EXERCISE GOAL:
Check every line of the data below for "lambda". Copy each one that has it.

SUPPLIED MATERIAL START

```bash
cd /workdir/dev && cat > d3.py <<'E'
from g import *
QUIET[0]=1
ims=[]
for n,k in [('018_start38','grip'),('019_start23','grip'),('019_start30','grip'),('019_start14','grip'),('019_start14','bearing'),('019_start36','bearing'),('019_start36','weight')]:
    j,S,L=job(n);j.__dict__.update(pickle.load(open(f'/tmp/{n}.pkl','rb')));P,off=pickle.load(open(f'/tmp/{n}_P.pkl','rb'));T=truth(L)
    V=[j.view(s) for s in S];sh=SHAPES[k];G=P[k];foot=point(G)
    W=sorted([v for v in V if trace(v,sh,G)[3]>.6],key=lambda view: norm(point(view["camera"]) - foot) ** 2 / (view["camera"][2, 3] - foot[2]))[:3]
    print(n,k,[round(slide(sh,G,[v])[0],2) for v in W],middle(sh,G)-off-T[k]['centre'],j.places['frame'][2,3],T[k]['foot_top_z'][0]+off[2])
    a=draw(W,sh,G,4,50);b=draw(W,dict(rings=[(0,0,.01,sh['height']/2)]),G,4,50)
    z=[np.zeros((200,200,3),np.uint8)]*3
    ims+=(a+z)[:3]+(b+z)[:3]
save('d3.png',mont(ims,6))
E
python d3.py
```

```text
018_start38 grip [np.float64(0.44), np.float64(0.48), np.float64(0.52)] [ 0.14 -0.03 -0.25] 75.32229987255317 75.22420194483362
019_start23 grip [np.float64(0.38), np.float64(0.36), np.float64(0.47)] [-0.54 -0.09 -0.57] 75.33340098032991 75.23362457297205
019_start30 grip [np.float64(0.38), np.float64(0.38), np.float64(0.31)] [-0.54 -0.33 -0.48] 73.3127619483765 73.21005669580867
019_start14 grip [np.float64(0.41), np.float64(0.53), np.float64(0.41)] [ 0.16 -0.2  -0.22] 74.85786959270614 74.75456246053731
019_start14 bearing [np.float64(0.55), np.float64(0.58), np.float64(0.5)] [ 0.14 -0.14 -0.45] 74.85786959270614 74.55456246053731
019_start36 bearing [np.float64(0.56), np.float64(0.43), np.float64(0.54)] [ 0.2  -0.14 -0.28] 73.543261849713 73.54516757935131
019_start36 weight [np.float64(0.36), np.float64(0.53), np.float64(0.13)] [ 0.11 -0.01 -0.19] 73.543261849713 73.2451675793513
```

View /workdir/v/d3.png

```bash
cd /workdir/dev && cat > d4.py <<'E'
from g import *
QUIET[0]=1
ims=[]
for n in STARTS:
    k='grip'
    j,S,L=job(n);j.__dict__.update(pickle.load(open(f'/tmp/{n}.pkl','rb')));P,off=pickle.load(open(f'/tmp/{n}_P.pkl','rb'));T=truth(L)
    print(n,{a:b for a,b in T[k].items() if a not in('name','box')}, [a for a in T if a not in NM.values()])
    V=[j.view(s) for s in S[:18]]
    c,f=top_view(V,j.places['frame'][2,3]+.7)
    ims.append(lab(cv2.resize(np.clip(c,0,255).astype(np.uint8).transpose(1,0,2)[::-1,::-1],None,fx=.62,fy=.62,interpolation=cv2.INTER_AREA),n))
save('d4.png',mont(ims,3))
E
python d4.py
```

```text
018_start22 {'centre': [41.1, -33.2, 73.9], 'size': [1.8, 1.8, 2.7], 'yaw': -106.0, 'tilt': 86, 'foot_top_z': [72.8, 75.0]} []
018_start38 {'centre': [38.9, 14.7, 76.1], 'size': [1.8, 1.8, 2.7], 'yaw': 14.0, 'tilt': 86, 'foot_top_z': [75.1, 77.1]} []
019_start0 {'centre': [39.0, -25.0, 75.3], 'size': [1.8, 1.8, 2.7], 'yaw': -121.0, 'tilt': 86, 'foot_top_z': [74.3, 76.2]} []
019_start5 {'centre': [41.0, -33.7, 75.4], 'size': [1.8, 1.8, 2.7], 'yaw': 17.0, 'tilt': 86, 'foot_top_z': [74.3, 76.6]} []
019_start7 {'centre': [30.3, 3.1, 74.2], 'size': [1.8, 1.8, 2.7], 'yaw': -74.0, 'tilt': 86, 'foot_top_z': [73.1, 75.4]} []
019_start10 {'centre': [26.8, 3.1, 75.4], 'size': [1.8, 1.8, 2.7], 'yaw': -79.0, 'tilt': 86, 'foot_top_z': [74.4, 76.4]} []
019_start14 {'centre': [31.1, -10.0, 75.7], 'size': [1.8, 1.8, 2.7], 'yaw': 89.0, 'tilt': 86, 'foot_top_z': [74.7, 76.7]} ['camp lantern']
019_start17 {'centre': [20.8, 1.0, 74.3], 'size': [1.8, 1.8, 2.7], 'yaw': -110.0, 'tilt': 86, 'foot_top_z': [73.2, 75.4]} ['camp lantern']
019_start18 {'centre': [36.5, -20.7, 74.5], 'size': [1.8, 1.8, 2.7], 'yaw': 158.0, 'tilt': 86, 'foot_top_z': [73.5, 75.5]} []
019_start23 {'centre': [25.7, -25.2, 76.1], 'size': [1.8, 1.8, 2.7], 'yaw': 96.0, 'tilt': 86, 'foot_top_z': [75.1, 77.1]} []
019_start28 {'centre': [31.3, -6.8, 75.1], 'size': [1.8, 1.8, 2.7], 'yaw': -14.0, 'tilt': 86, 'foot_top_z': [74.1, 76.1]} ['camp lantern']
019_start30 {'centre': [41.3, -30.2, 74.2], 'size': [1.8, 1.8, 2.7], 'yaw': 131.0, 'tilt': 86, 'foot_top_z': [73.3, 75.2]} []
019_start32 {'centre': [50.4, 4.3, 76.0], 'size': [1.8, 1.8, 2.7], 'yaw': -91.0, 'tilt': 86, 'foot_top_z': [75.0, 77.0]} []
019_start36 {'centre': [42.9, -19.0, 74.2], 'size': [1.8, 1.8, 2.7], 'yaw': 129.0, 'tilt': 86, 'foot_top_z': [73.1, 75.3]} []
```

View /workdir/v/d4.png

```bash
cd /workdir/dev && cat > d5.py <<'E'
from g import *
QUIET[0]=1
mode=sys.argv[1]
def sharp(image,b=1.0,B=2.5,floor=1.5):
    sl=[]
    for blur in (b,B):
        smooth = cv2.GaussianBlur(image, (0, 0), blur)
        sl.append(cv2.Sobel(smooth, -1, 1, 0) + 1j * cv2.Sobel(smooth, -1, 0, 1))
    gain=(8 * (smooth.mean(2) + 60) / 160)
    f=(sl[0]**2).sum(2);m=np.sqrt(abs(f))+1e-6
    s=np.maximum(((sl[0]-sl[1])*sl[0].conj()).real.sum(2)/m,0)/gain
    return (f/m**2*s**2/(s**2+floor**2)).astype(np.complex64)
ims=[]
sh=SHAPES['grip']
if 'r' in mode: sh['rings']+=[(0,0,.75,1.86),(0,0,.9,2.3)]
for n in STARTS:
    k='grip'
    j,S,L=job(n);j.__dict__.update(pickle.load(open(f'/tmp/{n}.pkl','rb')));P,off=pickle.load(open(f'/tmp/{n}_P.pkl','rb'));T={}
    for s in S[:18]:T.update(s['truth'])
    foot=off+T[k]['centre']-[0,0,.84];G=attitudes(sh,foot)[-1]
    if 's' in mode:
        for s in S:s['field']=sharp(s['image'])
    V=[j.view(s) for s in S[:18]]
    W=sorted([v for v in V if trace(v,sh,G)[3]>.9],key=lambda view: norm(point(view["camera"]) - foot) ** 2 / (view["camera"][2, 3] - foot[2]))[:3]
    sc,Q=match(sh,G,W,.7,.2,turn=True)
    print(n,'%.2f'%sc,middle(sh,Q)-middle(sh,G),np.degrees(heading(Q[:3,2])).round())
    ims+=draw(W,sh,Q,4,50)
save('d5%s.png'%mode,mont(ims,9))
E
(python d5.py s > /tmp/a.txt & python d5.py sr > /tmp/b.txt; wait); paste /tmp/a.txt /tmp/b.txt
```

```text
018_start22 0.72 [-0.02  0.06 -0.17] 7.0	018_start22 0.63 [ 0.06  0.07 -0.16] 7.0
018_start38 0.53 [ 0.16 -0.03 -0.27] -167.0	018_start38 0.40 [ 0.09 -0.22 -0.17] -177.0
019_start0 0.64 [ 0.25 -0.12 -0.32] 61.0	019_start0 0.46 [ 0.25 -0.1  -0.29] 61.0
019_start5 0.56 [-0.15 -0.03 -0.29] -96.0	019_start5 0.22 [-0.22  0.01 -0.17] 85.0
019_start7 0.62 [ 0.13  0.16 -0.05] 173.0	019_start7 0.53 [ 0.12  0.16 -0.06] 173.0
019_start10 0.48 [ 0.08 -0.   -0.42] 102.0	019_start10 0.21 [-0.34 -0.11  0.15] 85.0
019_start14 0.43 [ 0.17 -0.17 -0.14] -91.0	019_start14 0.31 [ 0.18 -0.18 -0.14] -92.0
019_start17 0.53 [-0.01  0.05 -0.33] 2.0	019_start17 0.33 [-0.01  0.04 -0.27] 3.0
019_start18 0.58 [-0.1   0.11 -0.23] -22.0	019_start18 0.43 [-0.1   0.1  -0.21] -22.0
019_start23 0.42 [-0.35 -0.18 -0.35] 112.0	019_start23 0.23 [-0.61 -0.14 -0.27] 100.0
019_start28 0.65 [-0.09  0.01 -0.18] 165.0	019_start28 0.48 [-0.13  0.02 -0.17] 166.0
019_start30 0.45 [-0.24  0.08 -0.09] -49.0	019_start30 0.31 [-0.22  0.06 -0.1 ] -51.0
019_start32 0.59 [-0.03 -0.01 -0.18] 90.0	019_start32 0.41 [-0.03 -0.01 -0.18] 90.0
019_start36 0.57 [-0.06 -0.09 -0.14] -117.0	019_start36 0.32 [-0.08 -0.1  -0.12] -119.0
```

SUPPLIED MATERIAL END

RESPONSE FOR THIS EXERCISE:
    W=sorted([v for v in V if trace(v,sh,G)[3]>.6],key=lambda view: norm(point(view["camera"]) - foot) ** 2 / (view["camera"][2, 3] - foot[2]))[:3]
    W=sorted([v for v in V if trace(v,sh,G)[3]>.9],key=lambda view: norm(point(view["camera"]) - foot) ** 2 / (view["camera"][2, 3] - foot[2]))[:3]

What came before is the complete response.